The main release for the Rand in the week ahead is retail sales, out on Wednesday at 11.00 GMT, which is forecast to show a 2.2% rise year-on-year in September from 2.5% previously. The Bloomberg consensus estimate, however, is lower at 1.9%.

"Growth in retail sales will likely be limited by increases in domestic fuel prices, the weaker rand, elevated oil prices in September, increased taxes, and labour market uncertainty. Nonetheless, we keep an eye on the data for clues around Q3:18 GDP; we do not expect a contraction," says Zaakirah Ismail, FIC strategist at Standard Bank.

The Rand is likely to be impacted by macro factors considering its sensitivity to the US Dollar to which it is inversely correlated. One such factor is the fact the US Dollar appears to be gaining support due to heightened Brexit and Italy risks, and these may worsen in the week ahead before they get better; if they get better.

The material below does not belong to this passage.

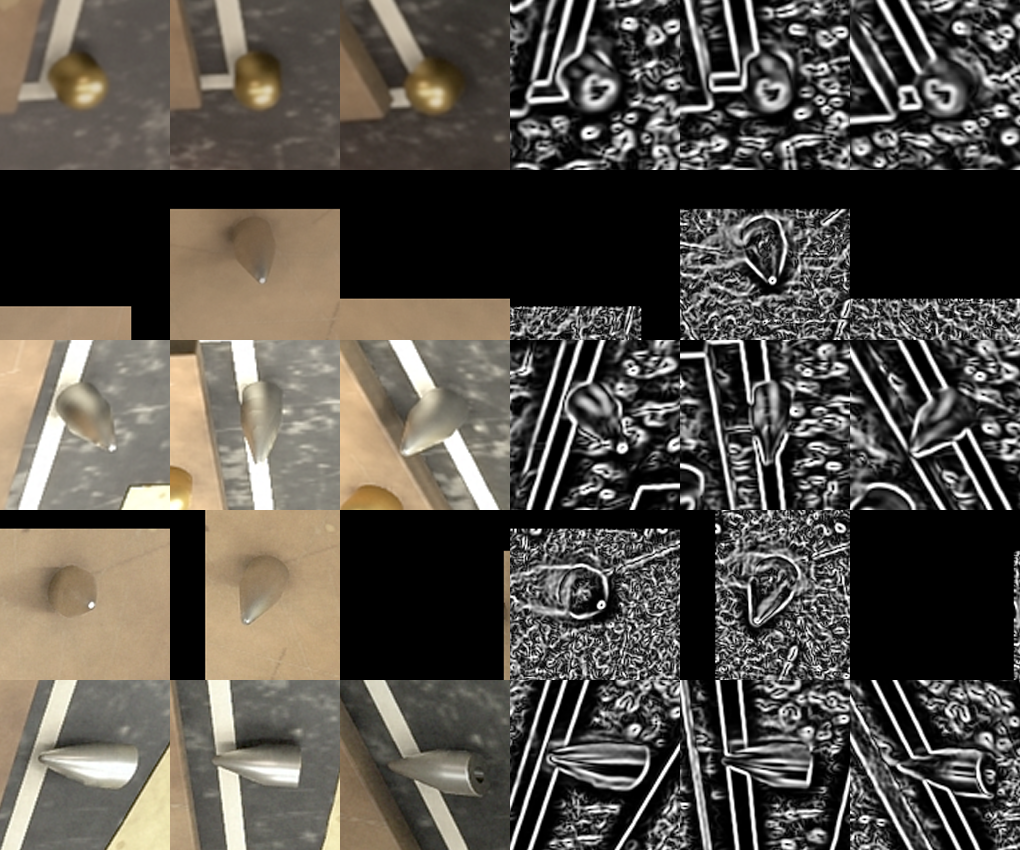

The Rand could also weaken if the US Dollar gains from an increasingly hawkish Federal Reserve outlook for interest rates, and with two speeches from Jerome Powell in the week ahead, this remains a risk factor.

The US economy appears to be growing strongly - some say overheating - and this is more likely to lead to the adoption of a more aggressive policy stance from the Fed, than a less aggressive stance.

Finally, the Dollar could also rise if trade tensions ratchet up between the US and China. The US is still planning to increase tariffs on the 200bn of goods it already charges from China, with an increase from the current 10% to 25% envisaged in the new year.